IHSG ditutup melemah pada perdagangan Selasa, 12 Mei 2026, di Bursa Efek Indonesia, menjelang pengumuman hasil rebalancing MSCI pada waktu Amerika Serikat.
IHSG turun 0,68% ke level 6.868,89, setelah sempat melemah lebih dari 2% pada 6.762,87. Volume perdagangan hari ini tercatat 32,87 miliar saham dengan nilai transaksi Rp 16,11 triliun, serta frekuensi perdagangan 2.535.099 kali. Sebanyak 463 saham melemah, 207 menguat, dan 151 stagnan.
Kondisi Pasar Hari Ini
Di antara saham penopang IHSG, sejumlah emiten mengalami koreksi. Para investor mencermati dinamika pasar menjelang rilis MSCI. Pergerakan harga menunjukkan volatilitas yang tetap tinggi.

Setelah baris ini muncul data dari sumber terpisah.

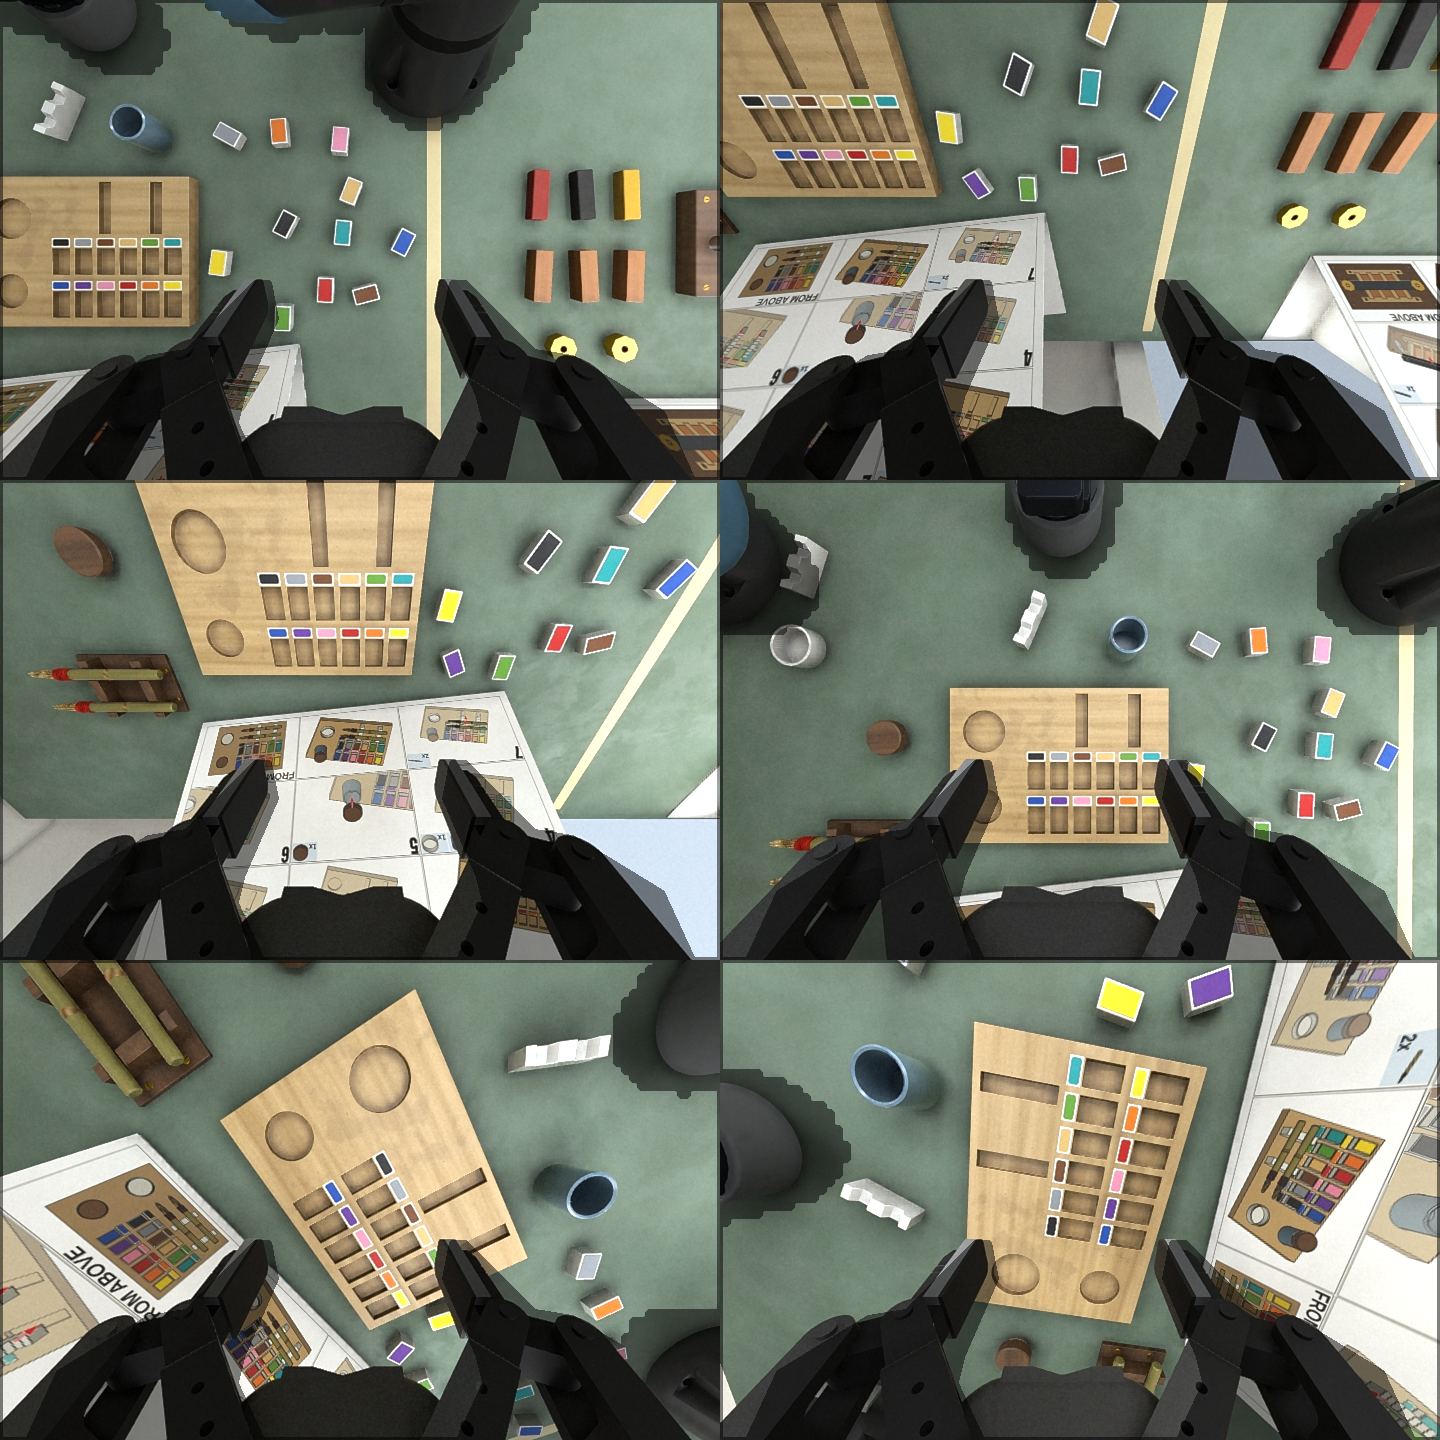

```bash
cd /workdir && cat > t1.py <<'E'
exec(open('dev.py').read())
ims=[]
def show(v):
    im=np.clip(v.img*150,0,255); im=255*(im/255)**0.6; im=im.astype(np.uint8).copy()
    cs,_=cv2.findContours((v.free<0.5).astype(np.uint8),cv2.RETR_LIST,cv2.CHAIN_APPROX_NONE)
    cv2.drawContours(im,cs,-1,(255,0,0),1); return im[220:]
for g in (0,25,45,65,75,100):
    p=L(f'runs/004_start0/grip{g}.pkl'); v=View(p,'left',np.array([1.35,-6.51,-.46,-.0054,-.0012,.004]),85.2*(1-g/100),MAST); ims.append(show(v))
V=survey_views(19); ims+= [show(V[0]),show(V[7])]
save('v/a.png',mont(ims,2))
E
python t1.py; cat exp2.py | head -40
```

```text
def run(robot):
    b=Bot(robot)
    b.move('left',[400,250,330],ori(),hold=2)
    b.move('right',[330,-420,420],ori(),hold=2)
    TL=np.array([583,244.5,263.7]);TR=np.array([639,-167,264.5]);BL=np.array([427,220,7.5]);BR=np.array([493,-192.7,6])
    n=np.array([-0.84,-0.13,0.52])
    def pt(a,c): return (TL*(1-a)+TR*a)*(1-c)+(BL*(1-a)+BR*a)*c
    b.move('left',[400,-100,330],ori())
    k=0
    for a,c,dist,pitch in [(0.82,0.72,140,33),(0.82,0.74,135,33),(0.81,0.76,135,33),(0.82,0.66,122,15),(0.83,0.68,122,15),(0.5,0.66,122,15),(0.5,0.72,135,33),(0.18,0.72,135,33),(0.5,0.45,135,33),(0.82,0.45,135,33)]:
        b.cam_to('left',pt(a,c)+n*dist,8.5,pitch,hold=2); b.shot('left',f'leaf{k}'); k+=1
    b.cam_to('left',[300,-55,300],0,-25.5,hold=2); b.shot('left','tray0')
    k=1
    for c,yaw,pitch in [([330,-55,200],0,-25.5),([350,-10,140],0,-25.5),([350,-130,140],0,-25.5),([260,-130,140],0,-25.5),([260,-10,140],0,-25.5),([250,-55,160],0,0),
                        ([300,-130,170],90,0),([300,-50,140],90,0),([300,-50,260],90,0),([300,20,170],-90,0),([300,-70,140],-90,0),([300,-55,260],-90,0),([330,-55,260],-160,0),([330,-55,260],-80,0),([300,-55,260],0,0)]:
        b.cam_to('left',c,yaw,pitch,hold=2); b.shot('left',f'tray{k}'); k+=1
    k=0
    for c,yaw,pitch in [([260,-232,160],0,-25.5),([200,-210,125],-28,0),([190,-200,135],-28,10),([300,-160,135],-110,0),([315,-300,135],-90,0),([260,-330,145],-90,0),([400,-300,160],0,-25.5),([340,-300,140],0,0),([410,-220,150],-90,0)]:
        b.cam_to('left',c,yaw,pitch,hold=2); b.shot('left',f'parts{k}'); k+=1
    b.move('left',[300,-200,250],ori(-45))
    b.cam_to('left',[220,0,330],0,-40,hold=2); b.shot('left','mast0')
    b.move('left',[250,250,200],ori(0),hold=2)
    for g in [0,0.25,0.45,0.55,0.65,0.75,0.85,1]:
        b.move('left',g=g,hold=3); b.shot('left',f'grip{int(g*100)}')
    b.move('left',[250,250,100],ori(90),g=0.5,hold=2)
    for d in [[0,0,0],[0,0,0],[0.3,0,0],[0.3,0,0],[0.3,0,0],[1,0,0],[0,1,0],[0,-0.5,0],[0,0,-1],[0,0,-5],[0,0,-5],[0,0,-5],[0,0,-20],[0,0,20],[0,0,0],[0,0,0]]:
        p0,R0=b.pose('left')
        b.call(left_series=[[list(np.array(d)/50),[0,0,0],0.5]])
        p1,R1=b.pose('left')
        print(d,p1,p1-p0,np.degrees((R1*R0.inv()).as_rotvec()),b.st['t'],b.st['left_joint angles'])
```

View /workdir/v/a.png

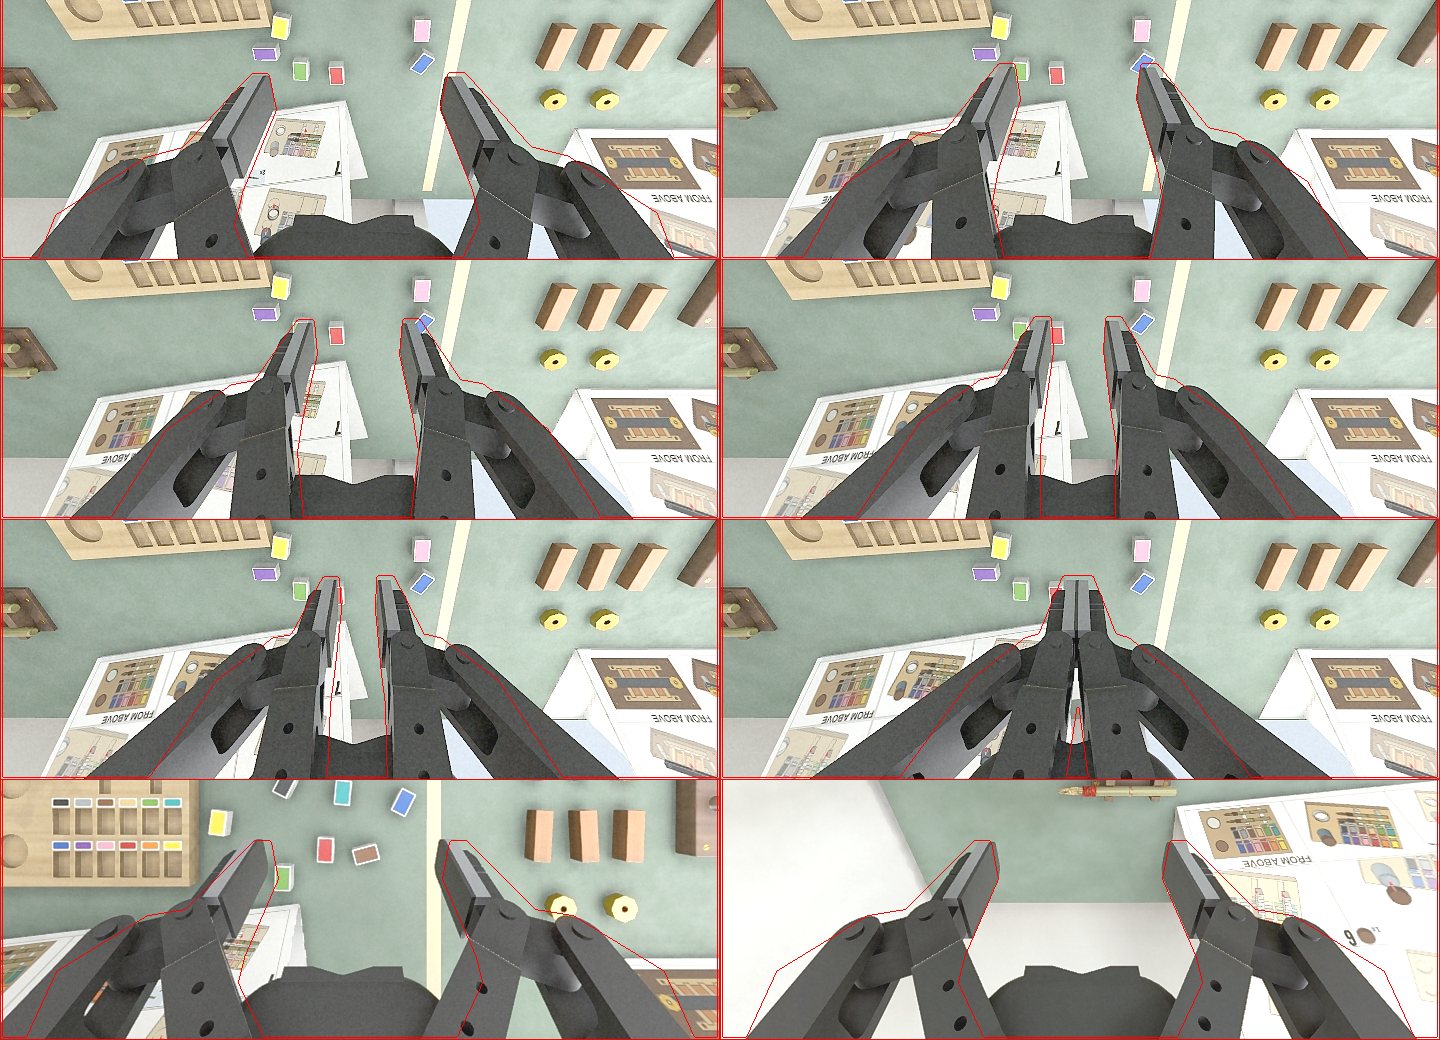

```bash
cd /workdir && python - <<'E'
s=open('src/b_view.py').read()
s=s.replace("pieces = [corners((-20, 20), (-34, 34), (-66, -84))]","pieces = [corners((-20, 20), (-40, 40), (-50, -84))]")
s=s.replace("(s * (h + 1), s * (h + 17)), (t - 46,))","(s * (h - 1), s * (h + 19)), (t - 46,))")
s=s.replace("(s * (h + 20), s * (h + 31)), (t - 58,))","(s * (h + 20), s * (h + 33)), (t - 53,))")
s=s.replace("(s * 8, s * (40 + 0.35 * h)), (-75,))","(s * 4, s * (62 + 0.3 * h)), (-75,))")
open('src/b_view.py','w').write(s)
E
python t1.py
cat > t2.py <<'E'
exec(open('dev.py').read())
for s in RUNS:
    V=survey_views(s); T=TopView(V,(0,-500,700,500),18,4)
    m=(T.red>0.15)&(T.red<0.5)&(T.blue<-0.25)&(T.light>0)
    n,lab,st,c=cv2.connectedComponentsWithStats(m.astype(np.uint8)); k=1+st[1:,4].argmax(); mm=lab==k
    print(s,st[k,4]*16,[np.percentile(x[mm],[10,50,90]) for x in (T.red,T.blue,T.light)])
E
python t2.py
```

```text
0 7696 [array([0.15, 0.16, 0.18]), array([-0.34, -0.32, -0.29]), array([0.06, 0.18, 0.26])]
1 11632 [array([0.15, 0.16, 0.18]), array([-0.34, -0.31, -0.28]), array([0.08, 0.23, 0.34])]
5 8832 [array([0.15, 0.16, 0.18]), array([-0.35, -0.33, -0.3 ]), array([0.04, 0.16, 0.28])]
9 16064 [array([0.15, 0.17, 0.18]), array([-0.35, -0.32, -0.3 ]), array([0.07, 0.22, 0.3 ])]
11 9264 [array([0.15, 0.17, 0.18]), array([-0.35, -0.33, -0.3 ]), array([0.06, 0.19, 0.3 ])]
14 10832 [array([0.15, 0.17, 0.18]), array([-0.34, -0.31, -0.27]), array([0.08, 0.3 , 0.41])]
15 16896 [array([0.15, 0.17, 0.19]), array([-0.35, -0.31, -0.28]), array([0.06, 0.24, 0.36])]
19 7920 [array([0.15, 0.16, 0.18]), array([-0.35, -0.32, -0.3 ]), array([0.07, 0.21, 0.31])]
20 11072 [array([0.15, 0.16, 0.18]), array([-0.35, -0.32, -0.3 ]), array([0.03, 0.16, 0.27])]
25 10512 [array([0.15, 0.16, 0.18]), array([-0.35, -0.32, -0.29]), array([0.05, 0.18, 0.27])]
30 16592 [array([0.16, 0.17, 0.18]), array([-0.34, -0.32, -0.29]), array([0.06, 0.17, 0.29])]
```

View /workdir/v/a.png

ANTM turun 3,51% ke Rp 3.570 per saham. KAEF terkoreksi 14,69% ke Rp 610. Beberapa emiten lain juga melemah di sesi ini.
CUAN melemah 8,25% ke Rp 945 per saham. UNSP turun 8,62% ke Rp 318 per saham. Penurunan keduanya memperberat tekanan terhadap IHSG.
Dinamika MSCI
MSCI mengumumkan hasil rebalancing pada 12 Mei 2026 waktu AS. Pengumuman tersebut tidak menambah konstituen saham Indonesia ke indeksnya. Kebijakan ini berpotensi menurunkan bobot saham RI dalam indeks MSCI.
MSCI berpeluang menendang saham RI yang masuk kategori High Shareholding Concentration (HSC). Setidaknya terdapat dua saham RI kategori HSC dalam indeks MSCI, yakni DSSA dan BREN. Penurunan bobot ini berarti turunnya porsi investasi asing di saham RI dalam indeks MSCI.
Penjelasan disampaikan oleh Penjabat Sementara (Pjs) Direktur Utama BEI, Jeffrey Hendrik, pada acara Investor Relations Forum di Main Hall BEI, Jakarta Selatan. Dia menilai jika MSCI menurunkan bobot RI dan tidak ada saham baru yang masuk, weighting Indonesia bisa turun dalam waktu dekat. Kendati demikian, dia menekankan bahwa respons pasar tergantung keputusan MSCI dan dinamika arus modal.
Dampak Jangka Pendek
Secara jangka pendek, weighting RI yang turun dapat menekan minat investor asing. Investor domestik dihadapkan pada volatilitas lebih tinggi menjelang rilis MSCI. Analis menyarankan diversifikasi portofolio guna menahan ketidakpastian pasar.
Aktivitas perdagangan tetap tinggi, dengan volume 32,87 miliar saham, nilai transaksi Rp16,11 triliun, dan frekuensi 2.535.099 kali. Investor menilai potensi perubahan bobot MSCI dan arus dana asing. Beberapa kalangan menyarankan fokus pada saham defensif sebagai penopang portofolio.
Regulator menegaskan komitmen menjaga stabilitas pasar. BEI serta otoritas terkait terus memantau likuiditas dan volatilitas pasar. Investor dianjurkan melakukan evaluasi mendalam terhadap pilihan saham dan strategi investasi.